Agree, almost, but I try to take every opportunity.
Except the Web 2.0 areas are not “insignificant.” They are the only avenues available on the consumer side but insificant as far as employment and revenues.
There’s another problem with those numbers.
A huge amount of the work input, either physical or human, for Facebook, Ebay, and to a large extent Amazon, is provided by counterparties who are not on the corporate payrolls, may not show on any employment list since their activities are a side gig, and are not suppliers in the normal sense of the word. But who do provide content, computing resources, various sorts of labor.
Facebook’s “product” such as it is, is virtually all produced by facebook users.
A very great deal of google’s output is indeed produced by machines, but a large part of that is machines scanning the human output of vast numbers of web sites.
Dell and IBM’s products are to a large degree produced by the employees of those companies, using inputs from suppliers that are bought in the conventional market, with the suppliers reporting employment for producing the inputs because it’s their main line of work. So basically everybody who works for Dell or Dell’s suppliers shows as employed somewhere.
A person who works full time at Intel making processors (consumed by both IBM and Dell) will show on the official employment rolls of Intel. At night, when she makes clever videos for youtube, which may or may not make her net revenue, but which arguably contributes to total economic output, she is NOT counted as having a second job. She’s very much not an employee of youtube, or any of the marketing associates who may pay her various vigs. So while her labor is in some hard to measure sense adding to economic output, it doesn’t show in market labor statistics. What’s more, such compensation as she receives will often be “side market”, “informal market”, or “normal market but too small to account for” – so she may in fact be doing “market labor” but her compensation may not really show in the market labor accounting.
What does this mean? It suggests that measuring the “actual employment” and actual total-factor-producitivty of google/facebook/youtube/ebay is very difficult.
[By the way, measuring the actual employment of Microsoft, Cisco, Oracle, or Apple is also very difficult because of the substantial pools of formal and informal consulting built up around them, the huge value added to their products by customer betas and various network effects, etc.]
We aren’t just seeing less jobs. Its something more fundamental. The value proposition of a unit of labor is becoming less and less clear and this is fundamental to how our economy works. You can now sell a DVD player for less than the cost of a decent haircut. Technology is reaching the point where the value of goods compared to labor doesn’t make any rational sense any more.
I think Thiel has said basically it is not that Web 2.0 is so great but that it is the only game in town because everything else is so bad.

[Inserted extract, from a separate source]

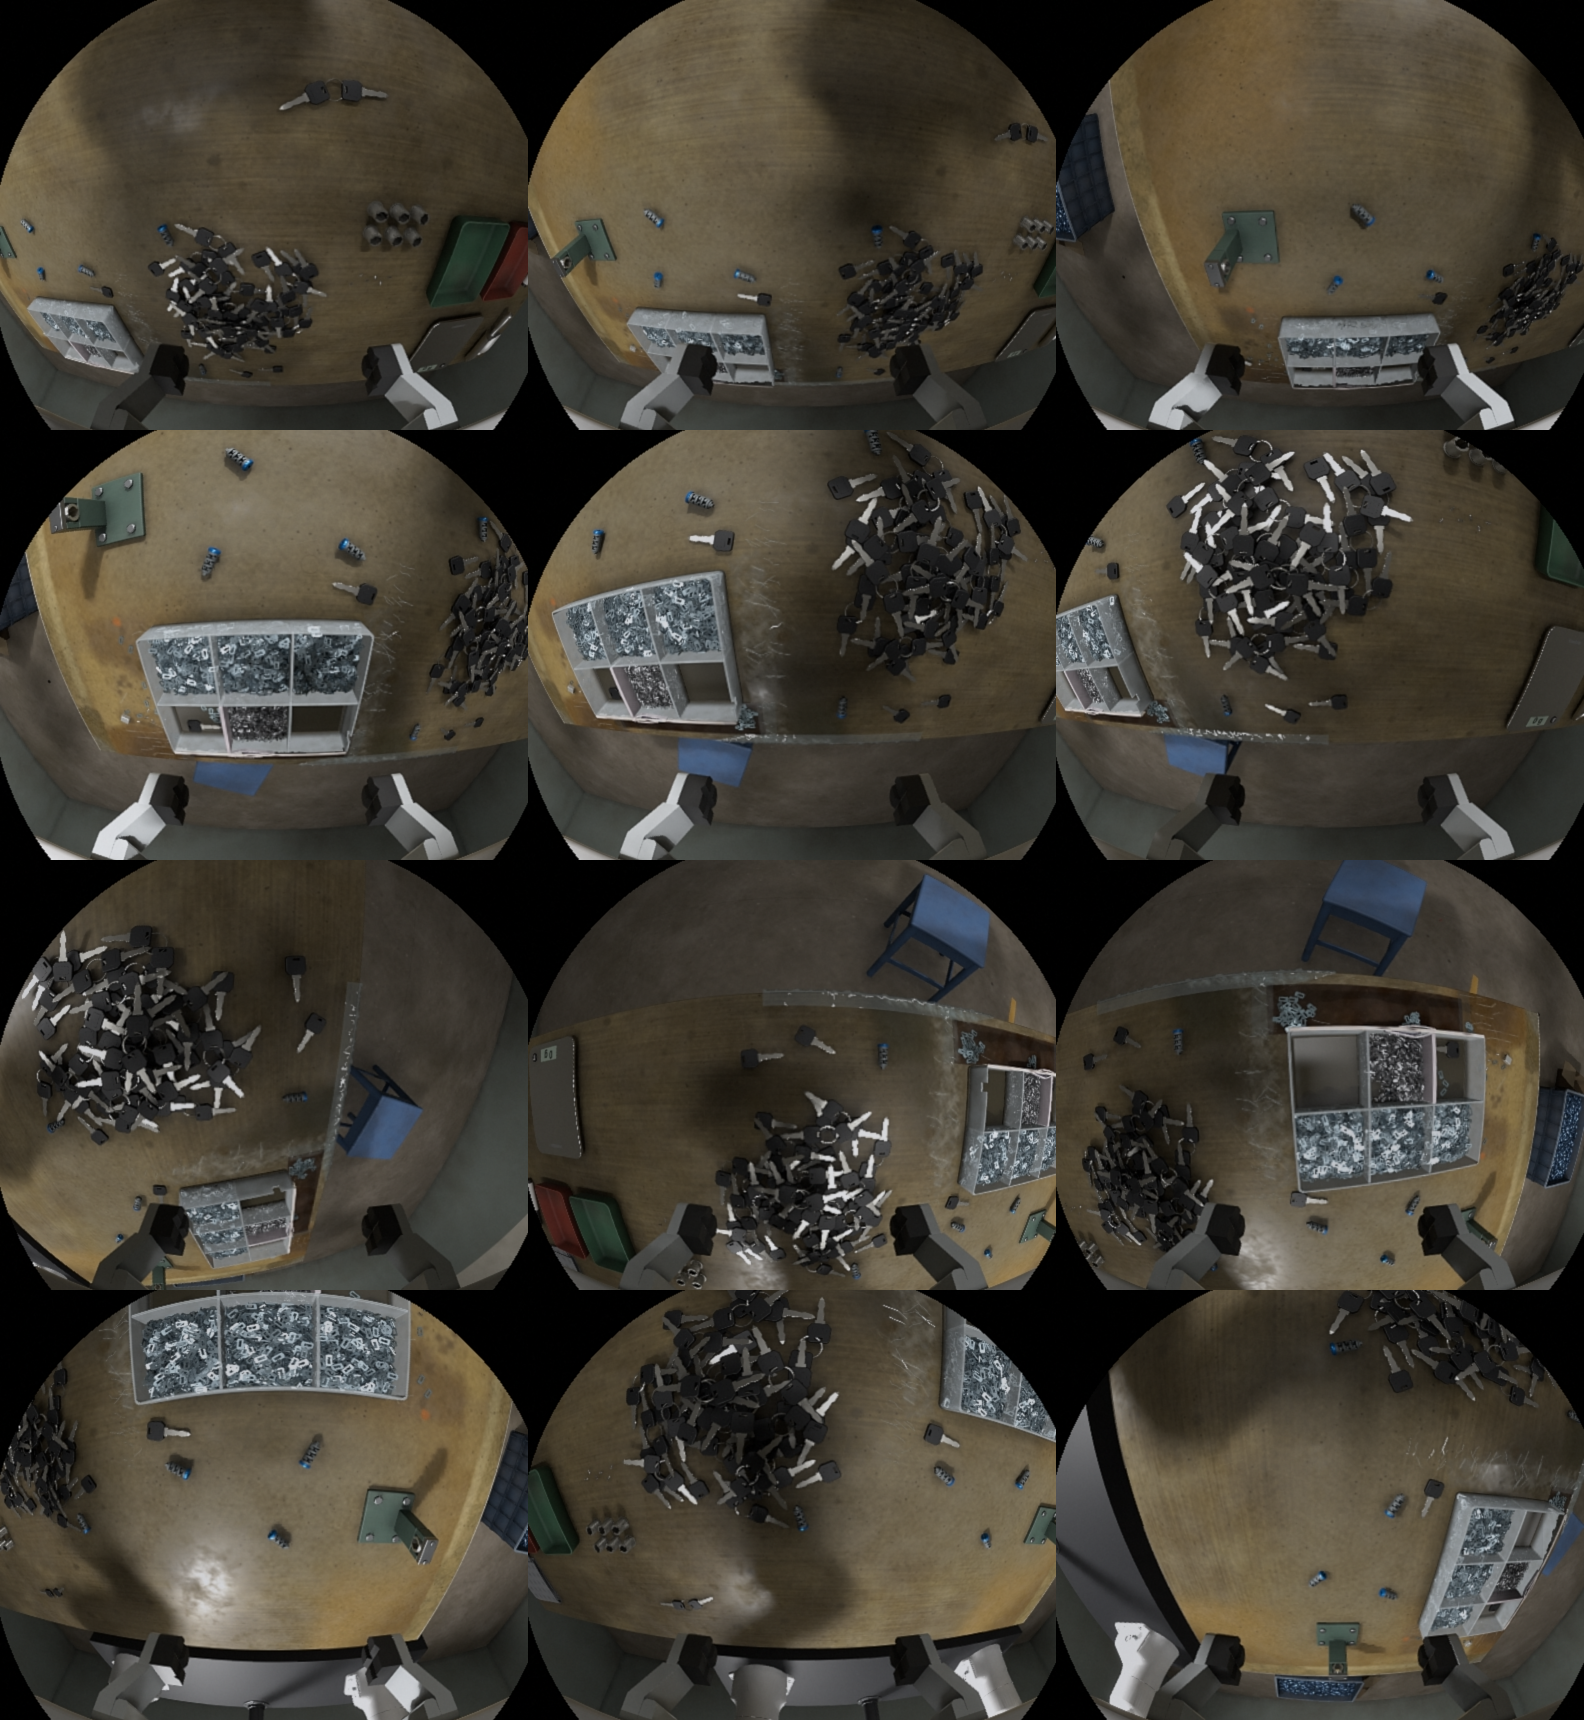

It seems to me that this is symptomatic of increasing “winner-take-all” markets, as more industries reach near-zero marginal cost of distribution. The reason that “Internet news publishers” provide fewer jobs than print media is simply because we need fewer people writing the news if it now has broad, instant, inexpensive reach. And who needs the 2nd or 3rd largest social networks when we can all join the largest for free?
And while Frey complains that the lack of capital required to start these businesses is driving lower job growth and expanding inequality, he fails to mention that the lack of required capital *increases* opportunity. He calls for policies to encourage entrepreneurial risk-taking, but the lack of required capital to start these businesses has already naturally lowered the risk of starting them.